La rumeur traduit une vision de la
société à un moment donné. Dans certains milieux, l'essor des technologies a
créé des peurs et donné naissance à une contre-culture dont les griefs tournent
autour du domaine de la santé. Ce sont aussi des scientifiques contestataires
qui veulent faire entendre leur voix et semblent plus crédibles que ceux qui
disent : « Tout va bien, n'ayez nulle crainte ! ». Les rumeurs sont aussi
favorisées par les autorités qui sont moins sûres d'elles et veulent donner la
parole aux contradicteurs. Mais je ne crois pas à un impact grandissant de la
rumeur.
Peut-on gagner de l'argent avec la rumeur ?
Lorsqu'il s'agit juste de faire marcher le public, il s'agit plutôt d'un moyen
proche de la campagne publicitaire. Certains producteurs ont ainsi utilisé de
faux sites. Mais, une fois le procédé éventé, il faut trouver autre chose.
La rumeur peut-elle être utilisée comme arme économique pour porter atteinte à un concurrent ?
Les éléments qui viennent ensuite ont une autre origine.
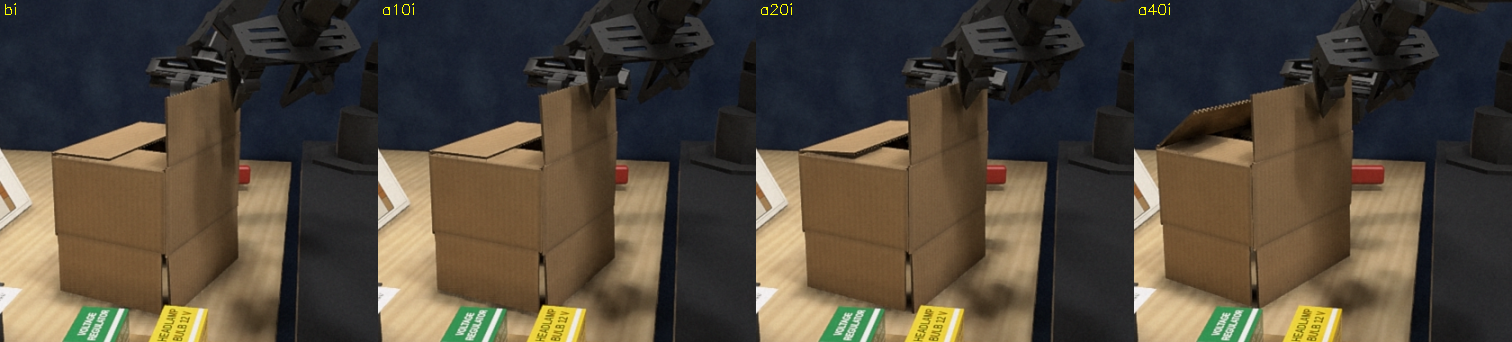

L'effet boomerang qui s'étendrait
au-delà de la marque à l'ensemble de la catégorie de produit est un frein à ce
genre de pratique. Je ne pense pas non plus que ceux qui se présentent comme
des docteurs en rumeur auprès des entreprises et agitent le drapeau de la
guerre économique soient promis à un grand avenir. Répandre des calomnies sur
ses concurrents va à l'encontre du travail d'une marque qui est d'entraîner
l'adhésion. De plus, nous vivons dans un trop grand flux d'informations qui ne
donne pas à la rumeur le temps de se fixer. * De source sûre. Nouvelles rumeurs
d'aujourd'hui, de Véronique Campion-Vincent et Jean-Bruno Renard. Editions
Payot. ** Coll. Petite Bibliothèque Payot. *** Sondage réalisé les 14 et 15
novembre 2002 auprès d'un échantillon représentatif de 1 000 personnes.